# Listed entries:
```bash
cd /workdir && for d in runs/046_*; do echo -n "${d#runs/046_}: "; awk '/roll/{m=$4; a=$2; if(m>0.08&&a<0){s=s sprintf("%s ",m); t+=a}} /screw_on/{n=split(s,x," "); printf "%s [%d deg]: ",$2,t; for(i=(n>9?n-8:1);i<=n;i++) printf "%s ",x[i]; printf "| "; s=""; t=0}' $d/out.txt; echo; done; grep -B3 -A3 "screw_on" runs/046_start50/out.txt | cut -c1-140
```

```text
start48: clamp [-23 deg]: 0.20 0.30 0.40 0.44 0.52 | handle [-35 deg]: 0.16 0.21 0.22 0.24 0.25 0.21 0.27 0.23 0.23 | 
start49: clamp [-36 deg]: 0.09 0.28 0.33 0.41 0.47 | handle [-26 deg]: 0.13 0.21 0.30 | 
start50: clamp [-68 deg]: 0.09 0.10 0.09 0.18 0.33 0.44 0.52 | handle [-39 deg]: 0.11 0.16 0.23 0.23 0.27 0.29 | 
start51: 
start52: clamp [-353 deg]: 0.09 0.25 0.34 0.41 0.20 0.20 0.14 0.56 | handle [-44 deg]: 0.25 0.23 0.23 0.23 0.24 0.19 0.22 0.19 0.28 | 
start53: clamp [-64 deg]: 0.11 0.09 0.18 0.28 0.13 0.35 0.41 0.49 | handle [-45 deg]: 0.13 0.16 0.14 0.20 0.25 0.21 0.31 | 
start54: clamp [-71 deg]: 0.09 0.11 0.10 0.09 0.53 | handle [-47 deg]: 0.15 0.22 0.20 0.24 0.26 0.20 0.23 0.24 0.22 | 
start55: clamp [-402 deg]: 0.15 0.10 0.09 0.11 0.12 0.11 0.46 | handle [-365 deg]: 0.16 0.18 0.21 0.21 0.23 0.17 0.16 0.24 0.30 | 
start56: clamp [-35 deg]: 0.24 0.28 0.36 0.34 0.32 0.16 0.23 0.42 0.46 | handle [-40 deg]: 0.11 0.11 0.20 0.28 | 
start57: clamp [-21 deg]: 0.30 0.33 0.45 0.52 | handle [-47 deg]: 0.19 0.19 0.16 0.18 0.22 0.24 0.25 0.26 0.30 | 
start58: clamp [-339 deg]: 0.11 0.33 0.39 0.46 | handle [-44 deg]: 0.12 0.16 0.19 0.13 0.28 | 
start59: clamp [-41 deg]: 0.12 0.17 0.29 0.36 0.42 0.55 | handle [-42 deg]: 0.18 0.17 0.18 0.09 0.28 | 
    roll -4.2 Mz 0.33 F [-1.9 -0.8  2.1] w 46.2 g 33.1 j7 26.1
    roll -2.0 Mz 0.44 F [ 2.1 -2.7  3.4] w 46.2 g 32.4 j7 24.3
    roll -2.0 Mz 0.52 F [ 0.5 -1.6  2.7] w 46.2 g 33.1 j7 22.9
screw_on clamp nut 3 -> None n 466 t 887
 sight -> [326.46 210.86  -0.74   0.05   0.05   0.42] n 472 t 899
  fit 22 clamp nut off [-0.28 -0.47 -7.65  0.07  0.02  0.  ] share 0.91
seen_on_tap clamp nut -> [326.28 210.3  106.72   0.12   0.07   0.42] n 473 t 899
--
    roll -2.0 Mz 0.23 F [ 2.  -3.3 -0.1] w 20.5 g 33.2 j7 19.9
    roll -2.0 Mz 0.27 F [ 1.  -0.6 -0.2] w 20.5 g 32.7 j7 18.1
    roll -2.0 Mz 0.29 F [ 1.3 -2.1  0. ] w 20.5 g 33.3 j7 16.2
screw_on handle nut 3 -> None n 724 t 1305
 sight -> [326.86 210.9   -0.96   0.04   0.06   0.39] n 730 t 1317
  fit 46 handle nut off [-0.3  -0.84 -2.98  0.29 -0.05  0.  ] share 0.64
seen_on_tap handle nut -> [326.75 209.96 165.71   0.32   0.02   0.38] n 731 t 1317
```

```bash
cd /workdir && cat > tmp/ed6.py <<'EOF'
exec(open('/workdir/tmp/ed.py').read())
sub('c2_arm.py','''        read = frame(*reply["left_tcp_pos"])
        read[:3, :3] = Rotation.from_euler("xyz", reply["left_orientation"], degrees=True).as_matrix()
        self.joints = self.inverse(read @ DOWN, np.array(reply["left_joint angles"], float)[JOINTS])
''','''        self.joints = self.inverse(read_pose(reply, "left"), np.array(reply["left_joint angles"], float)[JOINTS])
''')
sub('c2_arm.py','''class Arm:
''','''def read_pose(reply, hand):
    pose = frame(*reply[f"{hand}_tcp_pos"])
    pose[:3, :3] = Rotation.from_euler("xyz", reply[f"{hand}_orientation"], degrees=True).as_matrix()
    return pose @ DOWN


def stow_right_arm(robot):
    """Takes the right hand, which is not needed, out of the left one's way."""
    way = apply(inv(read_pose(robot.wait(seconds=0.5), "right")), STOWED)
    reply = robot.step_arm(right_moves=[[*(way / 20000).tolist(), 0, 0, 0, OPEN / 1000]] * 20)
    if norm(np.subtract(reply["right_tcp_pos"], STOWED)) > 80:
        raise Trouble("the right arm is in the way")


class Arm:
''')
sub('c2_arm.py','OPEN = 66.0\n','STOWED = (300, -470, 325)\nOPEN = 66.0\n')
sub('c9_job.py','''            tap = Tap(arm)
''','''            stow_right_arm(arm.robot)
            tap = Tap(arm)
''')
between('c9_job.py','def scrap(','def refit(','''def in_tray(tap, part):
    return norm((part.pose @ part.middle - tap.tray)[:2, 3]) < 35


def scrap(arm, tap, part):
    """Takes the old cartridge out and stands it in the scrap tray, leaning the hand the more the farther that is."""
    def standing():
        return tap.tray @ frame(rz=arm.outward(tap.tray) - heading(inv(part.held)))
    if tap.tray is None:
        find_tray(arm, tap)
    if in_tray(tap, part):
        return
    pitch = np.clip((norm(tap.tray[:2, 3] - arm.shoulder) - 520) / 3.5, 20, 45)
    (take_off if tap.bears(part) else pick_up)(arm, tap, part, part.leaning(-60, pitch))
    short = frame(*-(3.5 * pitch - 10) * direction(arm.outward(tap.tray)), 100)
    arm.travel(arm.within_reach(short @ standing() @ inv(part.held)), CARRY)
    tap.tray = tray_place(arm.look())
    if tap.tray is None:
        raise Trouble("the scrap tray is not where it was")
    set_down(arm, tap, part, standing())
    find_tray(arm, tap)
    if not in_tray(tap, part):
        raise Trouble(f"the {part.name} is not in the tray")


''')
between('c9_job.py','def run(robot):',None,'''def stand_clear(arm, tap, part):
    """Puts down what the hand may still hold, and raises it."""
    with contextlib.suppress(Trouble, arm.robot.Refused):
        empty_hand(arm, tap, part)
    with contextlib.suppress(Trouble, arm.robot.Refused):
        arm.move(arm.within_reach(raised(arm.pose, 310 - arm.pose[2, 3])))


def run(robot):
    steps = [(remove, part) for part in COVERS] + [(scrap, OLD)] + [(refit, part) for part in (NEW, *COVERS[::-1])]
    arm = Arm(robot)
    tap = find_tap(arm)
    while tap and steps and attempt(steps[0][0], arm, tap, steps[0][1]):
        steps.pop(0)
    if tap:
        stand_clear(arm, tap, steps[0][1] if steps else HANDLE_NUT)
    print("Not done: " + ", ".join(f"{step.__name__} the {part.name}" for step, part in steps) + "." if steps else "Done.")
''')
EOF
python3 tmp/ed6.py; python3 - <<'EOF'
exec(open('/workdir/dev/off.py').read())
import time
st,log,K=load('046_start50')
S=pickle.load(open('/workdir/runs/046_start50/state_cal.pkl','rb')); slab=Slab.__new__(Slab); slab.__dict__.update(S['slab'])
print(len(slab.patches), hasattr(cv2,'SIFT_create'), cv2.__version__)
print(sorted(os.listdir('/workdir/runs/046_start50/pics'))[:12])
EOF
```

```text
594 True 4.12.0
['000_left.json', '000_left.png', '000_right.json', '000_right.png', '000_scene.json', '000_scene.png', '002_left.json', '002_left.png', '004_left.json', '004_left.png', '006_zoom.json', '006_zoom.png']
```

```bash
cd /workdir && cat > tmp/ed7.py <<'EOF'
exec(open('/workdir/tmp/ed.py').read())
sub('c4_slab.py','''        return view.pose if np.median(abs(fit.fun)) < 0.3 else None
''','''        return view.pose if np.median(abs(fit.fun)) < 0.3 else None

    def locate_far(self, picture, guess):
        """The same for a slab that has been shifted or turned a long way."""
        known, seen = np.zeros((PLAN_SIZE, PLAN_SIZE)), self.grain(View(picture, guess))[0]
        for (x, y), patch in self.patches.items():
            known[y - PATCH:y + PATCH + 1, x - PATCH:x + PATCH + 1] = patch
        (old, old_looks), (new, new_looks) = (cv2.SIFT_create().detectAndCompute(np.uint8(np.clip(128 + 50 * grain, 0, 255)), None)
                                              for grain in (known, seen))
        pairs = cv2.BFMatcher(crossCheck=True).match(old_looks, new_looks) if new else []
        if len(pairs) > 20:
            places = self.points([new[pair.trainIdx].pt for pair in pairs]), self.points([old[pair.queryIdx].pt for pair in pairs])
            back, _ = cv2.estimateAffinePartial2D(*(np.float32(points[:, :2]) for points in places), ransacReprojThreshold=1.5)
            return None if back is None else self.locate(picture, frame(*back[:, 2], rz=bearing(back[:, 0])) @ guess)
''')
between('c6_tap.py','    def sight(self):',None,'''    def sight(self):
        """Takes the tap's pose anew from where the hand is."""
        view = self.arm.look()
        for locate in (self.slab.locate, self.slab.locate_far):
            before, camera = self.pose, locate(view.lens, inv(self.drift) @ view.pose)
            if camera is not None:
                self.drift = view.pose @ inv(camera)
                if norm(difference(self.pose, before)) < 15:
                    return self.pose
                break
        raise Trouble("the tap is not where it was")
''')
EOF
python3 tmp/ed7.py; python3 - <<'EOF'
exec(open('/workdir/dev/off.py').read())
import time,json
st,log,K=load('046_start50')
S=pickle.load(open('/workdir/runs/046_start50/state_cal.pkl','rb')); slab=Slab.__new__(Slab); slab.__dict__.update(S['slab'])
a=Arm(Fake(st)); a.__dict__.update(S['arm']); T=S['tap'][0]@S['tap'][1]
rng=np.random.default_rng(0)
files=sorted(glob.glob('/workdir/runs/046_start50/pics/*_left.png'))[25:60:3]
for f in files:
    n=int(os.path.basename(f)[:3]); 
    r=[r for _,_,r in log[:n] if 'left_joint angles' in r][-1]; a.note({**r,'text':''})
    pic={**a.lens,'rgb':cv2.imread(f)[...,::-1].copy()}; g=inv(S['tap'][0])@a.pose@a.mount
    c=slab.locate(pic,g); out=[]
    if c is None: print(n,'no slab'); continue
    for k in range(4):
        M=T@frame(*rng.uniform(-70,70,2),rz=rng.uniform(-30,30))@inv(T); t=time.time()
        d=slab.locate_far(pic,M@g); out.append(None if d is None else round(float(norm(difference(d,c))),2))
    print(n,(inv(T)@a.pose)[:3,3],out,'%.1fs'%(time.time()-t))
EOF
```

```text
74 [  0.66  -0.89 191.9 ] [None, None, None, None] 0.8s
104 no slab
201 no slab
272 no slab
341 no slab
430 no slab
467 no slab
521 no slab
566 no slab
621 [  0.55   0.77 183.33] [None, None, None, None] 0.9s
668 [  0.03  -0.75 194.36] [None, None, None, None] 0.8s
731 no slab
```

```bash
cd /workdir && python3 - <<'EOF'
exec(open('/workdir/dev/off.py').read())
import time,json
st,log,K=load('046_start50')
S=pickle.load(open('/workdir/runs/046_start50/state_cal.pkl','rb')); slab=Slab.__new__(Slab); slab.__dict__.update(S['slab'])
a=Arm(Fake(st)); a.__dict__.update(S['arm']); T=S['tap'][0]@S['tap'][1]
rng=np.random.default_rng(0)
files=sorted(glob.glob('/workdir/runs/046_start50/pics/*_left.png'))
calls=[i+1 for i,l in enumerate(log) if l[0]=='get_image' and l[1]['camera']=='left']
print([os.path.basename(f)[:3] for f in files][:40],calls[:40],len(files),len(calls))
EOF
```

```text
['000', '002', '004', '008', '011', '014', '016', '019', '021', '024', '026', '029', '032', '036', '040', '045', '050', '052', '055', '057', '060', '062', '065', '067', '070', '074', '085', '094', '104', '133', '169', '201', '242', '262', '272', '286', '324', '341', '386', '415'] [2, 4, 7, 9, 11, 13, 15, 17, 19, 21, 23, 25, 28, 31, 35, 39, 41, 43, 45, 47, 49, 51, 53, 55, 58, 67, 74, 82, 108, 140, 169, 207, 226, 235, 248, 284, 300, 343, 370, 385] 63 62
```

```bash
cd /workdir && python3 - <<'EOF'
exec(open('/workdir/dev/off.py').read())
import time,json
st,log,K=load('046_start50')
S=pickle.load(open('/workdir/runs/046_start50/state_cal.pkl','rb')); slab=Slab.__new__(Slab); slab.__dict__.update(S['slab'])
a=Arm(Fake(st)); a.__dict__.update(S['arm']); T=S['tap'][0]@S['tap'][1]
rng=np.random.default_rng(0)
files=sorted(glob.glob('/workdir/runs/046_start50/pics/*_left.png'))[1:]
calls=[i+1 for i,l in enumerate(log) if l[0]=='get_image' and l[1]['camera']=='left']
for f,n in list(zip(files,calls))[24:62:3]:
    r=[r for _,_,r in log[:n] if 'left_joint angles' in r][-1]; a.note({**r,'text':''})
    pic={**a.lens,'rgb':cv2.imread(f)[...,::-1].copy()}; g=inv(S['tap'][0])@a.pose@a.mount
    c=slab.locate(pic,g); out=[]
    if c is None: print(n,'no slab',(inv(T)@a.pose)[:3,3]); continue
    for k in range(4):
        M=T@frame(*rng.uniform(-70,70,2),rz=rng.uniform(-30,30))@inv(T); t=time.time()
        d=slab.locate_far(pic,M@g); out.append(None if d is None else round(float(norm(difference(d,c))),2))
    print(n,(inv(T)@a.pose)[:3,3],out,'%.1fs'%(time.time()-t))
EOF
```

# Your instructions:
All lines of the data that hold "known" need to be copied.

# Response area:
        known, seen = np.zeros((PLAN_SIZE, PLAN_SIZE)), self.grain(View(picture, guess))[0]
            known[y - PATCH:y + PATCH + 1, x - PATCH:x + PATCH + 1] = patch
                                              for grain in (known, seen))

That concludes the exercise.